Misrepresentation can be understood as an untrue statement made by one party during the course of entering into a contract. The false statement made will have an influence on the decision made by the other party and may also be the sole reason to enter into a contract. Section 18 of the Indian Contract Act, 1872 defines Misrepresentation as a statement made before the contract comes into force. It can either form a part of the contract or not form part of the contract. An example of misrepresentation is, a person selling an electronic device claiming that it is in good condition and has only been used for a month whereas he is fully aware of the working condition of the device and he hid the fact that it was used for more than six months, he is misrepresenting the product which induced the other party to buy the product. Misrepresentation can be intentional or unintentional, according to which the damages are claimed. A contract is considered voidable in case of misrepresentation i.e., the aggrieved party can decide to either void the contract or continue with the existing terms. Misrepresentation is only applied when the statement of facts is untrue, it cannot be applied to suggestions or predictions. For instance, in the case of Bisset v. Wilkinson,[1] the plaintiff purchased a piece of land from the defendant for sheep farming. During the process of negotiation, the defendant made a statement that the land can occupy a total of 2000 sheep. The plaintiff bought the land believing the defendant’s words. The plaintiff and the defendant were fully aware that the defendant had not tried sheep farming on the land. The court held that in ordinary circumstances any statement made by the owner regarding the capacity of his land will be considered as a statement of fact, but this case is different. In this case, the statement made can only be regarded as an expression of his opinion and not a statement of fact.

Elements for Proving Misrepresentation

Two important elements while determining misrepresentation are a false statement of fact and the false statement inducing the contract. Misrepresentation can be proved only if these two conditions are met. In Attwood v. Small[2] case, the defendant owned a mine and the plaintiff approached to purchase it. The defendant overstated the earning capacity by vendors. The plaintiff was not completely satisfied so he hired an expert to find out about the presented facts. The expert didn’t do thorough work and reported the statement to be true. After six months, the plaintiff found out that the statements made by the defendant were false. The plaintiff sued the defendant for misrepresentation. The court held that plaintiff did not buy the land relying on the statement made by the defendant, therefore there is no misrepresentation.

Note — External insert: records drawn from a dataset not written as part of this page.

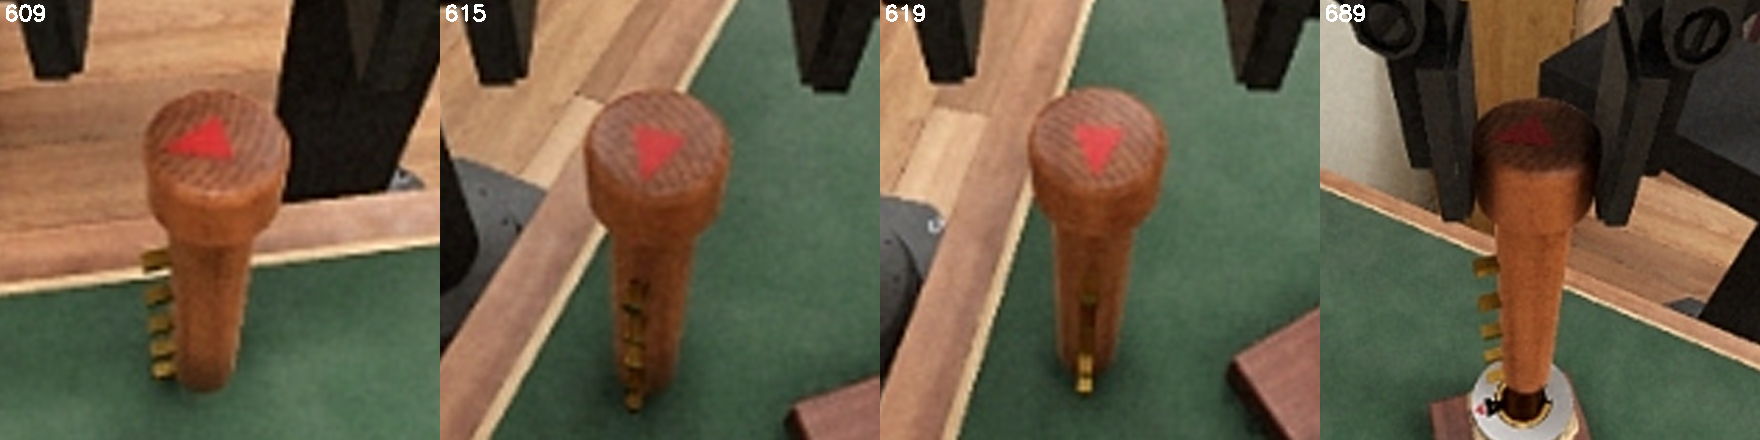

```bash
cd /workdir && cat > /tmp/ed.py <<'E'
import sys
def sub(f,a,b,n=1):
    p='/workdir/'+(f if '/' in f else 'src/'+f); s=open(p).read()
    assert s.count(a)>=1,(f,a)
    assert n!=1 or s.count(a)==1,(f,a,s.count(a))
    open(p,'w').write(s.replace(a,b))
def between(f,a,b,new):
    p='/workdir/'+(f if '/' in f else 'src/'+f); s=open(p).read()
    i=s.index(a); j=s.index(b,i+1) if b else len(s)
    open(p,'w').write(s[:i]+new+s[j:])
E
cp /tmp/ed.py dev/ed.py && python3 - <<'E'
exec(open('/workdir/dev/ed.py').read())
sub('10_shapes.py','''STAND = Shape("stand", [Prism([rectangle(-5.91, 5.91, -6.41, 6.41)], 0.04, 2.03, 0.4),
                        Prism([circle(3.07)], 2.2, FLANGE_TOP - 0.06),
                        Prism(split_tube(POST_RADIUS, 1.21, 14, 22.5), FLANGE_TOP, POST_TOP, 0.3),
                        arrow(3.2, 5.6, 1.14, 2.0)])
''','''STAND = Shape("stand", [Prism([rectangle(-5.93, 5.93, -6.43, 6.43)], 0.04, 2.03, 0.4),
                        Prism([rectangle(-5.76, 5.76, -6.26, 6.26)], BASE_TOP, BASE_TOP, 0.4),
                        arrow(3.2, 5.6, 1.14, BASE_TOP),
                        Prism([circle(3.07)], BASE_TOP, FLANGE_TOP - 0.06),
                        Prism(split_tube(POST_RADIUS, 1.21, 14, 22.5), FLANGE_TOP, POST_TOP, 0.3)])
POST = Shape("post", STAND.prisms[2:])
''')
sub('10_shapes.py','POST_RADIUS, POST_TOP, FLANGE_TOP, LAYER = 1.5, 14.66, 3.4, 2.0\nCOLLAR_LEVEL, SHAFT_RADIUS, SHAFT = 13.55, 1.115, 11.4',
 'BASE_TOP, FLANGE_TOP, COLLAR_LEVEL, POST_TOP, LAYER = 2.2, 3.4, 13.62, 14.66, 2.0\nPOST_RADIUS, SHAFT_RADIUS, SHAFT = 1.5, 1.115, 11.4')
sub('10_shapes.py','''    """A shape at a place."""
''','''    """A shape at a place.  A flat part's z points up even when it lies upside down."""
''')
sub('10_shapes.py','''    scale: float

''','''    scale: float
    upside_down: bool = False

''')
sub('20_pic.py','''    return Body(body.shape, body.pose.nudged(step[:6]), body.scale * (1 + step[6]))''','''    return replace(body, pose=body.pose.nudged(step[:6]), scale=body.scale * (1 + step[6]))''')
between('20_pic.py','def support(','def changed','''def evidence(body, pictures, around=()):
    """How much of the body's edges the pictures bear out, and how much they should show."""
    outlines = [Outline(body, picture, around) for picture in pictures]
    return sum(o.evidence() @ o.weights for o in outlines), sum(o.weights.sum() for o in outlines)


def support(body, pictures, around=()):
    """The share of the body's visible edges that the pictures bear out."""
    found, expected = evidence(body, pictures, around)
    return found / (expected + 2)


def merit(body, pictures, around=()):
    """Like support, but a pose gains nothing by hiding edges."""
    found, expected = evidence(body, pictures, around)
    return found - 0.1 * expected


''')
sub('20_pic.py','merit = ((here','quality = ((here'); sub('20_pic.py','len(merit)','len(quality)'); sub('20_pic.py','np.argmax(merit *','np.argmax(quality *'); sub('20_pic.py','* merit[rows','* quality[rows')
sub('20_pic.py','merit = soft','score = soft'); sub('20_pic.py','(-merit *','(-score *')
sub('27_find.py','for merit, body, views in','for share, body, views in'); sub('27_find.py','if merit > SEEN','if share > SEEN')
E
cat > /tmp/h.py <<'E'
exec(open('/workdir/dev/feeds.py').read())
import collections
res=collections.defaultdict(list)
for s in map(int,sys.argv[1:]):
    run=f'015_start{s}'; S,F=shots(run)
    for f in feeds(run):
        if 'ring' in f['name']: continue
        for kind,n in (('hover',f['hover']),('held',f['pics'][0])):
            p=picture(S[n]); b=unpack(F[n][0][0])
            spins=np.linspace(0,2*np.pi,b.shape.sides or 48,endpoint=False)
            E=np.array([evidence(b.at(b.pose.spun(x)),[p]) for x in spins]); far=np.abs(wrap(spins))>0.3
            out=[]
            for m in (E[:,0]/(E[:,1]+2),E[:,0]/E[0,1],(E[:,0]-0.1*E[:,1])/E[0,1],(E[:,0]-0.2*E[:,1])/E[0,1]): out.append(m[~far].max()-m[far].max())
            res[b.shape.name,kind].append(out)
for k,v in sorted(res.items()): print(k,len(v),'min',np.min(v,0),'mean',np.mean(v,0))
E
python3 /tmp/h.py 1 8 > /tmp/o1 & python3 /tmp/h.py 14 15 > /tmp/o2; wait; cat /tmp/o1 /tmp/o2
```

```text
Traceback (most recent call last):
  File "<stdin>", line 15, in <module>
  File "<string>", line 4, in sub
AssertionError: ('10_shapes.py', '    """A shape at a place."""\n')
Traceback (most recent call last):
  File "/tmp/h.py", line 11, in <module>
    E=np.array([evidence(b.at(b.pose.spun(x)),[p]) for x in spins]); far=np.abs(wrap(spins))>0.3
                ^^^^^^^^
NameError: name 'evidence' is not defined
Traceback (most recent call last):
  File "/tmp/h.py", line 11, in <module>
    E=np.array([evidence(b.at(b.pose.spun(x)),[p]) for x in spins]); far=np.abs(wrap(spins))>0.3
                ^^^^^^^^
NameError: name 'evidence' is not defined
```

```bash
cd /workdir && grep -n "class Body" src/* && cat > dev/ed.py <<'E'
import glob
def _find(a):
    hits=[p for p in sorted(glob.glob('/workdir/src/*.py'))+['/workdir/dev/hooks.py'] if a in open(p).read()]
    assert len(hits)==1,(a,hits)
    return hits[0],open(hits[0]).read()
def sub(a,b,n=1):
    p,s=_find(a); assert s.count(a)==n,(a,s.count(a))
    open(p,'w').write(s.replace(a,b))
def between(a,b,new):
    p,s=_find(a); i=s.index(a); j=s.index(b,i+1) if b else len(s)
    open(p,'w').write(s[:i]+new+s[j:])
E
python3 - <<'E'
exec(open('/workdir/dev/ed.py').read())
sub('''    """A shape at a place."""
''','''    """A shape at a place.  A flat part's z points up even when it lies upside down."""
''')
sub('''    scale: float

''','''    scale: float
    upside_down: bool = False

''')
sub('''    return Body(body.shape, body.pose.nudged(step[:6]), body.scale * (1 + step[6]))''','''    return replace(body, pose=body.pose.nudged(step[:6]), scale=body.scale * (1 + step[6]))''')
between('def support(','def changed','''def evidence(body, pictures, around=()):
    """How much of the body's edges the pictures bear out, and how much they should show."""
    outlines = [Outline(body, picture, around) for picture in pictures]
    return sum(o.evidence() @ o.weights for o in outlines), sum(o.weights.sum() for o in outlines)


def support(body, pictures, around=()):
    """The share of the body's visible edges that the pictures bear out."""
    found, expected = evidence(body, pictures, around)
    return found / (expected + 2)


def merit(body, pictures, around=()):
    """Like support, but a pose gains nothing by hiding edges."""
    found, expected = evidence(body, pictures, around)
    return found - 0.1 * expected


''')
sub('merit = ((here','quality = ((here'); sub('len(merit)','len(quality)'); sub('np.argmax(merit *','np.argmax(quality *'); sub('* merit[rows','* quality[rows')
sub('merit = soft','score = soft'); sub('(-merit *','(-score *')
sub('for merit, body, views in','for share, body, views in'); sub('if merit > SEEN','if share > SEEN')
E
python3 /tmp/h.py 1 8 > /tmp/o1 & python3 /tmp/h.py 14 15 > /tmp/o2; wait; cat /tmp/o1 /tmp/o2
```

Types of Misrepresentation

Remedies might differ according to the type of misrepresentation. Three types of misrepresentation are

Fraudulent Misrepresentation

When a party makes a false or exaggerated statement knowing it will make the other party enter into a contract is what a fraudulent misrepresentation can be defined as. For instance, if ‘A’ a shop owner makes a false statement regarding one of the products knowing it to be untrue or is reckless to even check if it is correct or incorrect, this will be a case of misrepresentation. In the case of Doyle v. Olby (Ironmongers) Ltd[3], the defendant intended to sell his business to the plaintiff. The defendant in order to convince the plaintiff presented a lot of false statements regarding the profitability and operations of the business. The court held that this indeed was a fraudulent misrepresentation and the plaintiff is certain to get compensation for the same.

Negligent Misrepresentation

If the person representing, does it negligently or without having enough grounds to believe it to be true then the person is said to have committed negligent misrepresentation. In Queen v. Cognos Inc.[4]case, the defendant promised a job for a new project in his company. He hired the plaintiff saying it will be a well-paid and lasting position. The plaintiff believing the words of the defendant quit his existing job and accepted the position. At this point, the final drafting and funding had been in progress. The management did not approve the funding for the project and after the scaling down, the plaintiff’s position was cancelled. The plaintiff sued the defendant for negligent misrepresentation. The court held that the defendant had the duty of care towards the plaintiff and he failed to perform it. The court approved the appeal and said it was a case of negligent misrepresentation.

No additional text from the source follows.